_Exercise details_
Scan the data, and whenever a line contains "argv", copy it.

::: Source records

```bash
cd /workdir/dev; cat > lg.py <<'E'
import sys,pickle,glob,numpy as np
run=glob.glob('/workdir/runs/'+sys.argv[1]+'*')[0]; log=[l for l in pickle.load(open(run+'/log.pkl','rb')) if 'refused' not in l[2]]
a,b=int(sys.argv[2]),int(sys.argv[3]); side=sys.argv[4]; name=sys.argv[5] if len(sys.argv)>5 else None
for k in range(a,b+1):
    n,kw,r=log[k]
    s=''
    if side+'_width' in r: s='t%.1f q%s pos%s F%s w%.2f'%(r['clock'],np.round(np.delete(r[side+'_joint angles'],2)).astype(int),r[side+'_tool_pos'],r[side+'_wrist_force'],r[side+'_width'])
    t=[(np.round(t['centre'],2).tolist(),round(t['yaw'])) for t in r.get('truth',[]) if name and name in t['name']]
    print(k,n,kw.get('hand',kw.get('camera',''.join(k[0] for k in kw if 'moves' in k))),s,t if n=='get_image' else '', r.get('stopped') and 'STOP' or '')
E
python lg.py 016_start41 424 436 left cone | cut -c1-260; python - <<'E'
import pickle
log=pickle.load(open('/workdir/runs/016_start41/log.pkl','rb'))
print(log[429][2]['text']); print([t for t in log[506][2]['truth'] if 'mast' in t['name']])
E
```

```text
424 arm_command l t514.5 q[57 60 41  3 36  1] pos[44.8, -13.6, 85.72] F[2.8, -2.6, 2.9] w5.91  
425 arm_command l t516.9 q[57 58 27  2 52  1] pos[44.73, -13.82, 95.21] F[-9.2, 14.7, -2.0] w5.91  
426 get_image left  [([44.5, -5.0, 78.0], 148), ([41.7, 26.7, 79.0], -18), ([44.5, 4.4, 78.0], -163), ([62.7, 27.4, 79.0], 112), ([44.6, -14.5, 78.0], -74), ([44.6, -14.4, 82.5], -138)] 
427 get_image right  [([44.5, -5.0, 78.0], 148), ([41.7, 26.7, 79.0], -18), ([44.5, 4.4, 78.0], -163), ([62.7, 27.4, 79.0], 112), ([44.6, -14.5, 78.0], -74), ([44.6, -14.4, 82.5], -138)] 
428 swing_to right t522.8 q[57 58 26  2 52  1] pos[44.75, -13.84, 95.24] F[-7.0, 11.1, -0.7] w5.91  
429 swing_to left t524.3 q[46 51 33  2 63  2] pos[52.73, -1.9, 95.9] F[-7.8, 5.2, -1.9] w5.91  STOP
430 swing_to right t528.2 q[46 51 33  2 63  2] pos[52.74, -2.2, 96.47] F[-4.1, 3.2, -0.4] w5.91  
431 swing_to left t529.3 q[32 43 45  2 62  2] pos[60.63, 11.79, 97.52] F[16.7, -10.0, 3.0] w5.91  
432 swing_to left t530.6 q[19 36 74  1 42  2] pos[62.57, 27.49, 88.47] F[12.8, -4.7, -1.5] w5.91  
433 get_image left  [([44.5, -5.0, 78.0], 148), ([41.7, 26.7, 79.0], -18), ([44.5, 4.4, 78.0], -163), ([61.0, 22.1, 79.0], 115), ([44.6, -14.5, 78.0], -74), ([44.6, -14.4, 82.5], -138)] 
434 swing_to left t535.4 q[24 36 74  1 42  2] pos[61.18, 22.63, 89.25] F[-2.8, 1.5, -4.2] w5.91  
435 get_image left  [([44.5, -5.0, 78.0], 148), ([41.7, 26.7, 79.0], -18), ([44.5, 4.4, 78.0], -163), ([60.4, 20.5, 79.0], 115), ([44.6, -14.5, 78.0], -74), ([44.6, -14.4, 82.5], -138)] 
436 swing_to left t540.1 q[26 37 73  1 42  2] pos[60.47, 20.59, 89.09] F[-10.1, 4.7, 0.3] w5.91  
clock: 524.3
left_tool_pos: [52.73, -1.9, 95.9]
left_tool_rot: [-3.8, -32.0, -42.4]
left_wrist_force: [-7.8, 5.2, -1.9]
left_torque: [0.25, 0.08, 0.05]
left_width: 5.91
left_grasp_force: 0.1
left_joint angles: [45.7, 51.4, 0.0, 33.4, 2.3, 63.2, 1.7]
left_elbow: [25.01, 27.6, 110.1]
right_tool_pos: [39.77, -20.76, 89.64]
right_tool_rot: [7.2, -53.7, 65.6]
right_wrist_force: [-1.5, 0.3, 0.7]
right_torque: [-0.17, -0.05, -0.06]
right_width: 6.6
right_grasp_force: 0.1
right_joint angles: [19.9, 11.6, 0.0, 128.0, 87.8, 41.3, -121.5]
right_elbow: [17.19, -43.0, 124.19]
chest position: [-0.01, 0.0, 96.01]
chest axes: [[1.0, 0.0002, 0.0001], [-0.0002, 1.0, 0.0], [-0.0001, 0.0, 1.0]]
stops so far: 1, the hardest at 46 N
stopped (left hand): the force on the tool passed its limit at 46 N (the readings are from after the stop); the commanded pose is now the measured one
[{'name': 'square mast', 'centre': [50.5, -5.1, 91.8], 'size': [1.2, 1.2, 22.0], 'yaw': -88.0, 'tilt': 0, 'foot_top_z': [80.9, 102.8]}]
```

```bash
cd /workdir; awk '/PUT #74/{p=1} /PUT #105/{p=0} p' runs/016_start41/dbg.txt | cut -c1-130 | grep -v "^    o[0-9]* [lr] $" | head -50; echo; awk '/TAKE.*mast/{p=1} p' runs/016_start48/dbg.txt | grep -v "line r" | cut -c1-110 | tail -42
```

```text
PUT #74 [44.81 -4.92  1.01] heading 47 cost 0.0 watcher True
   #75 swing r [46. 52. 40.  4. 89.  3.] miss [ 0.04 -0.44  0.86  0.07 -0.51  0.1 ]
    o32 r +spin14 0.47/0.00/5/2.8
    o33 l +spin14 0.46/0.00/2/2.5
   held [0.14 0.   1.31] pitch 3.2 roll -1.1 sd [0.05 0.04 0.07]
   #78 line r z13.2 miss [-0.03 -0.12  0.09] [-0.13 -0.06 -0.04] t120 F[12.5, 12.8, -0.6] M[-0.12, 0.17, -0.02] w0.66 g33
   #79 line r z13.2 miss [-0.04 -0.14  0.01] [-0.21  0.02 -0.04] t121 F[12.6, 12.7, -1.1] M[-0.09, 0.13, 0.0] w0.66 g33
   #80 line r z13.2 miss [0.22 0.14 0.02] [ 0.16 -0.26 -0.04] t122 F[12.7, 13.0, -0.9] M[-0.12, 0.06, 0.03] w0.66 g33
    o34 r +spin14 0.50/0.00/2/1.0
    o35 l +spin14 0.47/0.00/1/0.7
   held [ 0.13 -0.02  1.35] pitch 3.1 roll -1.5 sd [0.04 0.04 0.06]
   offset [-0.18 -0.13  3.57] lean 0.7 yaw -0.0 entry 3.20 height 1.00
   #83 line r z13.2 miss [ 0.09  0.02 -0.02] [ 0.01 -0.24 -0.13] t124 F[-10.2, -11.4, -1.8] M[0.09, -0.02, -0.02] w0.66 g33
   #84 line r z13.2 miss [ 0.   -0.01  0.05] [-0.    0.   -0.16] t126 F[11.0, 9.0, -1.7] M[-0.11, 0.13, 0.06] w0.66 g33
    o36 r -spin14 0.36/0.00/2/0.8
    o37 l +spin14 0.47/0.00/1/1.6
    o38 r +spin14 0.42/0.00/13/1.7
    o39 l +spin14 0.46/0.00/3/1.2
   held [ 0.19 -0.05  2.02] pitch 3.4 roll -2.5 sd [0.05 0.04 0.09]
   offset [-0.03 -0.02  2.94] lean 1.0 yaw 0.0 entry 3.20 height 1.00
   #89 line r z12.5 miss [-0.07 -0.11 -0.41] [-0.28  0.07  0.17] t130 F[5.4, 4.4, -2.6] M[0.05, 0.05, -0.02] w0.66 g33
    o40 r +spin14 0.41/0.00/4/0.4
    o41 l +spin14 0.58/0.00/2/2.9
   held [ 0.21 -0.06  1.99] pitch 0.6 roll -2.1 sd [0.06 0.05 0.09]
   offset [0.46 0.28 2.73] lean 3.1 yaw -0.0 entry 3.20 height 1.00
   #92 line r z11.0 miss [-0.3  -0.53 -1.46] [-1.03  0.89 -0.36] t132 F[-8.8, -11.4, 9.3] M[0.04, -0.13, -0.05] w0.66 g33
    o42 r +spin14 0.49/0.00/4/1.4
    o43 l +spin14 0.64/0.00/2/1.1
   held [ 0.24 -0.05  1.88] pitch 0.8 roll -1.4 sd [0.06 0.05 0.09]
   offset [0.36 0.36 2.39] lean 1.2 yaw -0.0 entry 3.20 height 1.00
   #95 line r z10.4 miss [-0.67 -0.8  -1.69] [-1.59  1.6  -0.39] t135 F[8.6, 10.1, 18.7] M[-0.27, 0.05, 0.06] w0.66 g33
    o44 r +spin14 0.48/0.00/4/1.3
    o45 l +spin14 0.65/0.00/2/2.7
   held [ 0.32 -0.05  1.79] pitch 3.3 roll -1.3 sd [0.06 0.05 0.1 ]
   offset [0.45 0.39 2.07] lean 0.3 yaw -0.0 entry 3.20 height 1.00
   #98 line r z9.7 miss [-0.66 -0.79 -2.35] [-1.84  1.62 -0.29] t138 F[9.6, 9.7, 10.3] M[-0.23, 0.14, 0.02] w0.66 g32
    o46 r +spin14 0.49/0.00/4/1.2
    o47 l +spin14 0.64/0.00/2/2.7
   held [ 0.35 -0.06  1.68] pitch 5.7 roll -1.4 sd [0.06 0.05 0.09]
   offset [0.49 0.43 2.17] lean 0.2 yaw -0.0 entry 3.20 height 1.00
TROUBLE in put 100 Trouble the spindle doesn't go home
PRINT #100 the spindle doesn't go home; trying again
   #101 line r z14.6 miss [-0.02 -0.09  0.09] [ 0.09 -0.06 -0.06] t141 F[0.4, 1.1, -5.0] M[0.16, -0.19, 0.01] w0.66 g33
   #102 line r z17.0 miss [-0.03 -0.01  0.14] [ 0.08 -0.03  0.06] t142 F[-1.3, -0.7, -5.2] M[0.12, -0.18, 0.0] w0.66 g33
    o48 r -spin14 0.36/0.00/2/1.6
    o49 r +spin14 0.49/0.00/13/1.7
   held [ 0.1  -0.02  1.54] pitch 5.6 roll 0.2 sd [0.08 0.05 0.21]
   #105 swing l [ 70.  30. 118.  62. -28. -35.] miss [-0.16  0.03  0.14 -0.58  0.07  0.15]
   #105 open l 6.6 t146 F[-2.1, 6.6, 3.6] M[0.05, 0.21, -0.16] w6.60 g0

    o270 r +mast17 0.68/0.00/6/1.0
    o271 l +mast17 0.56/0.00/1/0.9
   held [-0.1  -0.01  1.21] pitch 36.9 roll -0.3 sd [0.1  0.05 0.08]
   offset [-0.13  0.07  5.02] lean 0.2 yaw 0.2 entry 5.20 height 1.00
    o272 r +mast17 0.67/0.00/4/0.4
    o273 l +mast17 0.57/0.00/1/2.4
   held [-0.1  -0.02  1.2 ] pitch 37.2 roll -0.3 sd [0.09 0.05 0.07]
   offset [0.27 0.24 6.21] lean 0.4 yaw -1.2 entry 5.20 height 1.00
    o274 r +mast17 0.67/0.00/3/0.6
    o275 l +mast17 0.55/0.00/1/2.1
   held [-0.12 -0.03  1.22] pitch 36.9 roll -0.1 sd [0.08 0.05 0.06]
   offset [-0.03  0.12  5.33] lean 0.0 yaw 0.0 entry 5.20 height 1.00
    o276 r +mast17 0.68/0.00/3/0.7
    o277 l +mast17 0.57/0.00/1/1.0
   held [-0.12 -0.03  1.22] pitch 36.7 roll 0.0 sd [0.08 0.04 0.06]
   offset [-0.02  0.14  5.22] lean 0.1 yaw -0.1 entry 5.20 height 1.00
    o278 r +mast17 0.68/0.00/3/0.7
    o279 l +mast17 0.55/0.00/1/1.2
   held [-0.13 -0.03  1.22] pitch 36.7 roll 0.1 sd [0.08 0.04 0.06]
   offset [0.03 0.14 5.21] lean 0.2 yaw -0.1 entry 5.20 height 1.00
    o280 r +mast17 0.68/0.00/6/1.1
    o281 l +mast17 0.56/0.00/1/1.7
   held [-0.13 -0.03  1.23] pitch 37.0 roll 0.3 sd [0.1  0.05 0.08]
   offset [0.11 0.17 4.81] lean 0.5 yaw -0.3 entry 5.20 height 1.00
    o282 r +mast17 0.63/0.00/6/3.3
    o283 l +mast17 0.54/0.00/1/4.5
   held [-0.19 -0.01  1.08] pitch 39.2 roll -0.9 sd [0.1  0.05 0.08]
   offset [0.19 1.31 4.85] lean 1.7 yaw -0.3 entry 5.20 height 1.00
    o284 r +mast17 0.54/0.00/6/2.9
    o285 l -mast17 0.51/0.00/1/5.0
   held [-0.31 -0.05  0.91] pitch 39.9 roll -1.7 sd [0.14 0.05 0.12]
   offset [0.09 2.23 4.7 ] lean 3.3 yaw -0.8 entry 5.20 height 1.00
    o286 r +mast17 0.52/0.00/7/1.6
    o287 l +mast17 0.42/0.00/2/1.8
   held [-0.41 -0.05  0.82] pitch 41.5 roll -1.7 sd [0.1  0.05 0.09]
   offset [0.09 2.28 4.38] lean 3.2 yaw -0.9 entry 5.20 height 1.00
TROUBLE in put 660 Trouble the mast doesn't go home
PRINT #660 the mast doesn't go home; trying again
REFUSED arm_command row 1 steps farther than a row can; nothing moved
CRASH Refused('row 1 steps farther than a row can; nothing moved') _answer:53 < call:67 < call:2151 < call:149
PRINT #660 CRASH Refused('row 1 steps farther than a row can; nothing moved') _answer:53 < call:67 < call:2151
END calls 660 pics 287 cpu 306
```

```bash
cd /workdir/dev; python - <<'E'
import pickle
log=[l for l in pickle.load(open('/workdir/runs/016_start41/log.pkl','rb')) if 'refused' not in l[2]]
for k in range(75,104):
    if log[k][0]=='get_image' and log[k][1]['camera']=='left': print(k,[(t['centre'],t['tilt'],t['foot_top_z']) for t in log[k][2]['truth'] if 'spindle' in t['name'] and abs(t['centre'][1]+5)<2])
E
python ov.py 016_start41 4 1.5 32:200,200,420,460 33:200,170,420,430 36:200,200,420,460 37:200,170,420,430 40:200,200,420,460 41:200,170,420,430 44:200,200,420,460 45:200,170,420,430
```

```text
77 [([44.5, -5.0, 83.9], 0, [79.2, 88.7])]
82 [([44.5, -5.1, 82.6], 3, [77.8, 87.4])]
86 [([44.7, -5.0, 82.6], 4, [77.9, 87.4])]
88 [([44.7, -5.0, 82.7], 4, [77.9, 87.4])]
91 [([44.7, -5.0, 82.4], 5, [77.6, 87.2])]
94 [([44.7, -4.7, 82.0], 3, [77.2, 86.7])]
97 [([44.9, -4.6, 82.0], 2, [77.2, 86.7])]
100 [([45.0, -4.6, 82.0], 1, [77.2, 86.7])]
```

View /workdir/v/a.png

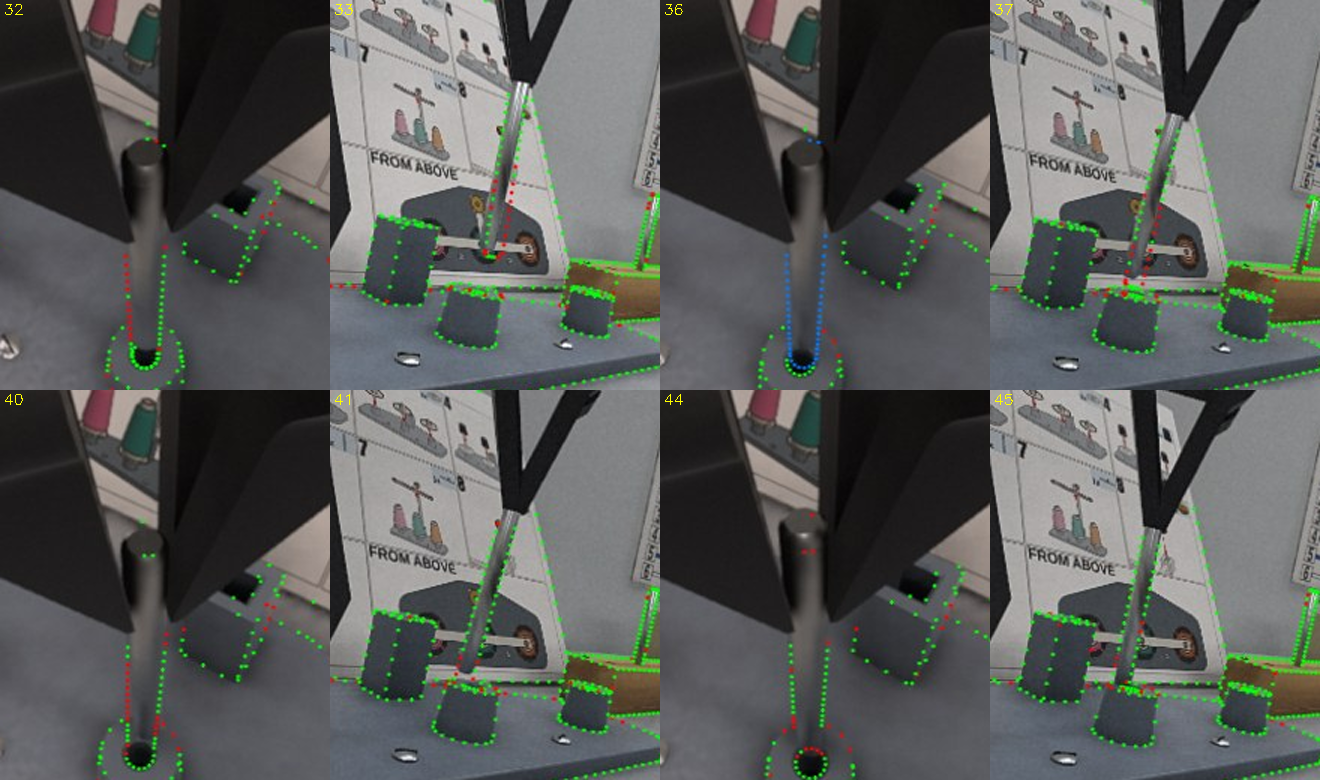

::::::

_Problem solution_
run=glob.glob('/workdir/runs/'+sys.argv[1]+'*')[0]; log=[l for l in pickle.load(open(run+'/log.pkl','rb')) if 'refused' not in l[2]]
a,b=int(sys.argv[2]),int(sys.argv[3]); side=sys.argv[4]; name=sys.argv[5] if len(sys.argv)>5 else None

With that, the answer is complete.